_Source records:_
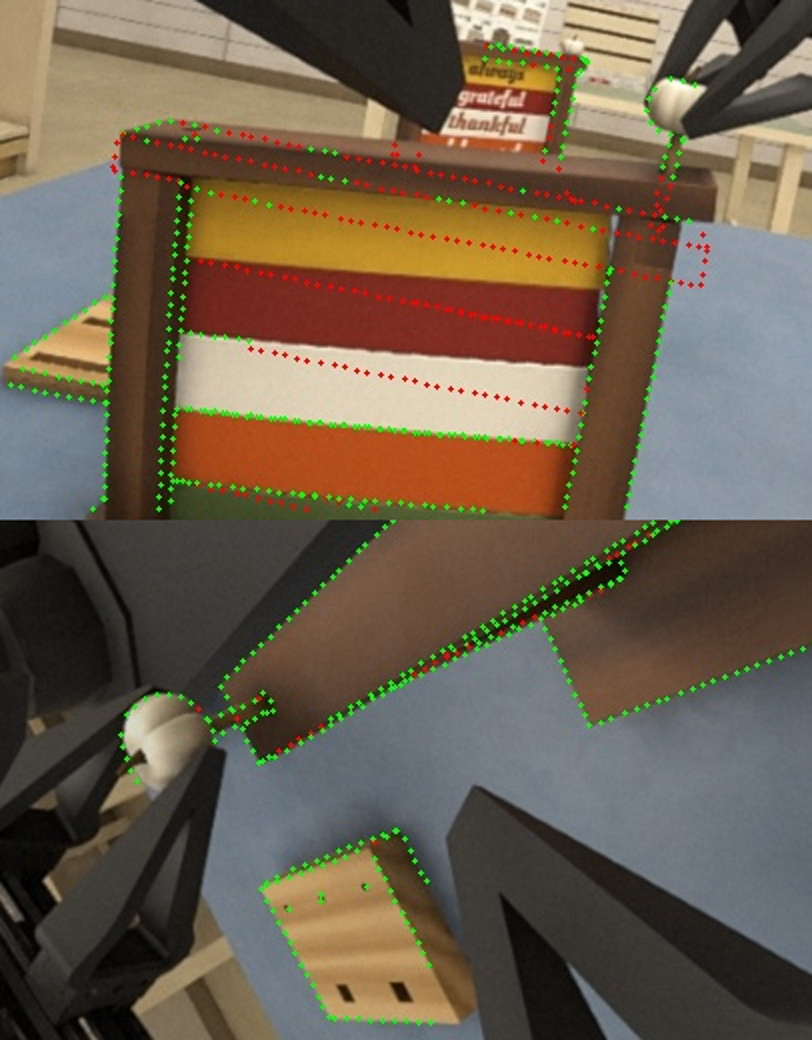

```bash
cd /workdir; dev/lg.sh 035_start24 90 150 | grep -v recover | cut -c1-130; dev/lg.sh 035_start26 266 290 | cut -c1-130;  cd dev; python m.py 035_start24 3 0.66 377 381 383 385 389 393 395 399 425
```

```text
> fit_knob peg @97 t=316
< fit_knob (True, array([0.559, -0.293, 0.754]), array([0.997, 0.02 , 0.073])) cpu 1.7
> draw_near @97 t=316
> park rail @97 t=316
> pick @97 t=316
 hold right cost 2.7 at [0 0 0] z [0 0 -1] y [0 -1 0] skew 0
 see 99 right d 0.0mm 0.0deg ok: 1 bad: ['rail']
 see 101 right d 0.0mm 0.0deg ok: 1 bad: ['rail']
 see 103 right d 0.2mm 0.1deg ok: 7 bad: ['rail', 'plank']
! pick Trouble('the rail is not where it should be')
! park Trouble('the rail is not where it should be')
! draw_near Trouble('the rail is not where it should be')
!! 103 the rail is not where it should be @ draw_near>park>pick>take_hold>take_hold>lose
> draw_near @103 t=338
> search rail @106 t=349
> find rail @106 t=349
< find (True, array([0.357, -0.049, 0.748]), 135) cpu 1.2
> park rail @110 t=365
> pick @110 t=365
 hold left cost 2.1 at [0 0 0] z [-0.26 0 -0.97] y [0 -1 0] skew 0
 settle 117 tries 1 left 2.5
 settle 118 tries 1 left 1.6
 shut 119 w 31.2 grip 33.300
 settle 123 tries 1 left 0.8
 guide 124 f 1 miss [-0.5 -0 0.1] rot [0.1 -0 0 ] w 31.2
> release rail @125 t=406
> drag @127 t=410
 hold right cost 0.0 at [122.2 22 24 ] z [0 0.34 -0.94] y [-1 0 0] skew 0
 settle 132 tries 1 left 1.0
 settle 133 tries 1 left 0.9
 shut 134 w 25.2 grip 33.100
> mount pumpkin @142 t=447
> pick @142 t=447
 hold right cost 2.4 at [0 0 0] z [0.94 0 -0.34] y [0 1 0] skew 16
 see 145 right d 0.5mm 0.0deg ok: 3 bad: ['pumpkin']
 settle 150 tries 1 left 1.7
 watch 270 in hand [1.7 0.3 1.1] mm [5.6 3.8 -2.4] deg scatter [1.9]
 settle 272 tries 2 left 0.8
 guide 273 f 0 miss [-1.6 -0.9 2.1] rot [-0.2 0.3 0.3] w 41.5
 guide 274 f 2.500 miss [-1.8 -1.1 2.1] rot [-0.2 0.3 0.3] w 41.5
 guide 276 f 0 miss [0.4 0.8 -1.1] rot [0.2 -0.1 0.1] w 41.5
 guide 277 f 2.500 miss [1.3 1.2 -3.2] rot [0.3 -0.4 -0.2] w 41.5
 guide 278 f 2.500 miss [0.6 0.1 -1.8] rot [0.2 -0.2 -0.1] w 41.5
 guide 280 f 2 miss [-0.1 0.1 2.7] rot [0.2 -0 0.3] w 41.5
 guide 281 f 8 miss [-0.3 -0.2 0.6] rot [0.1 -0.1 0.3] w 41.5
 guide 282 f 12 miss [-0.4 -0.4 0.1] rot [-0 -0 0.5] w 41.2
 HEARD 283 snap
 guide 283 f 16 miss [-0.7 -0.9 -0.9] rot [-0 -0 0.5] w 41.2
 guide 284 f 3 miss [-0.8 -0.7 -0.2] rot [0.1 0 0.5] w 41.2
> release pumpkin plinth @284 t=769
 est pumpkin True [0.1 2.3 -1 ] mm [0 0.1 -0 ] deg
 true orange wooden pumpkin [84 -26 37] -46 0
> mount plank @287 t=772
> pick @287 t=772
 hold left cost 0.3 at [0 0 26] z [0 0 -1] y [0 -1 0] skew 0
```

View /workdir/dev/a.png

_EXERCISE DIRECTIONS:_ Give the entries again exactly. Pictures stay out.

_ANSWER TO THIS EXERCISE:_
```bash
cd /workdir; dev/lg.sh 035_start24 90 150 | grep -v recover | cut -c1-130; dev/lg.sh 035_start26 266 290 | cut -c1-130;  cd dev; python m.py 035_start24 3 0.66 377 381 383 385 389 393 395 399 425
```

```text
> fit_knob peg @97 t=316
< fit_knob (True, array([0.559, -0.293, 0.754]), array([0.997, 0.02 , 0.073])) cpu 1.7
> draw_near @97 t=316
> park rail @97 t=316
> pick @97 t=316
 hold right cost 2.7 at [0 0 0] z [0 0 -1] y [0 -1 0] skew 0
 see 99 right d 0.0mm 0.0deg ok: 1 bad: ['rail']
 see 101 right d 0.0mm 0.0deg ok: 1 bad: ['rail']
 see 103 right d 0.2mm 0.1deg ok: 7 bad: ['rail', 'plank']
! pick Trouble('the rail is not where it should be')
! park Trouble('the rail is not where it should be')
! draw_near Trouble('the rail is not where it should be')
!! 103 the rail is not where it should be @ draw_near>park>pick>take_hold>take_hold>lose
> draw_near @103 t=338
> search rail @106 t=349
> find rail @106 t=349
< find (True, array([0.357, -0.049, 0.748]), 135) cpu 1.2
> park rail @110 t=365
> pick @110 t=365
 hold left cost 2.1 at [0 0 0] z [-0.26 0 -0.97] y [0 -1 0] skew 0
 settle 117 tries 1 left 2.5
 settle 118 tries 1 left 1.6
 shut 119 w 31.2 grip 33.300
 settle 123 tries 1 left 0.8
 guide 124 f 1 miss [-0.5 -0 0.1] rot [0.1 -0 0 ] w 31.2
> release rail @125 t=406
> drag @127 t=410
 hold right cost 0.0 at [122.2 22 24 ] z [0 0.34 -0.94] y [-1 0 0] skew 0
 settle 132 tries 1 left 1.0
 settle 133 tries 1 left 0.9
 shut 134 w 25.2 grip 33.100
> mount pumpkin @142 t=447
> pick @142 t=447
 hold right cost 2.4 at [0 0 0] z [0.94 0 -0.34] y [0 1 0] skew 16
 see 145 right d 0.5mm 0.0deg ok: 3 bad: ['pumpkin']
 settle 150 tries 1 left 1.7
 watch 270 in hand [1.7 0.3 1.1] mm [5.6 3.8 -2.4] deg scatter [1.9]
 settle 272 tries 2 left 0.8
 guide 273 f 0 miss [-1.6 -0.9 2.1] rot [-0.2 0.3 0.3] w 41.5
 guide 274 f 2.500 miss [-1.8 -1.1 2.1] rot [-0.2 0.3 0.3] w 41.5
 guide 276 f 0 miss [0.4 0.8 -1.1] rot [0.2 -0.1 0.1] w 41.5
 guide 277 f 2.500 miss [1.3 1.2 -3.2] rot [0.3 -0.4 -0.2] w 41.5
 guide 278 f 2.500 miss [0.6 0.1 -1.8] rot [0.2 -0.2 -0.1] w 41.5
 guide 280 f 2 miss [-0.1 0.1 2.7] rot [0.2 -0 0.3] w 41.5
 guide 281 f 8 miss [-0.3 -0.2 0.6] rot [0.1 -0.1 0.3] w 41.5
 guide 282 f 12 miss [-0.4 -0.4 0.1] rot [-0 -0 0.5] w 41.2
 HEARD 283 snap
 guide 283 f 16 miss [-0.7 -0.9 -0.9] rot [-0 -0 0.5] w 41.2
 guide 284 f 3 miss [-0.8 -0.7 -0.2] rot [0.1 0 0.5] w 41.2
> release pumpkin plinth @284 t=769
 est pumpkin True [0.1 2.3 -1 ] mm [0 0.1 -0 ] deg
 true orange wooden pumpkin [84 -26 37] -46 0
> mount plank @287 t=772
> pick @287 t=772
 hold left cost 0.3 at [0 0 26] z [0 0 -1] y [0 -1 0] skew 0
```

View /workdir/dev/a.png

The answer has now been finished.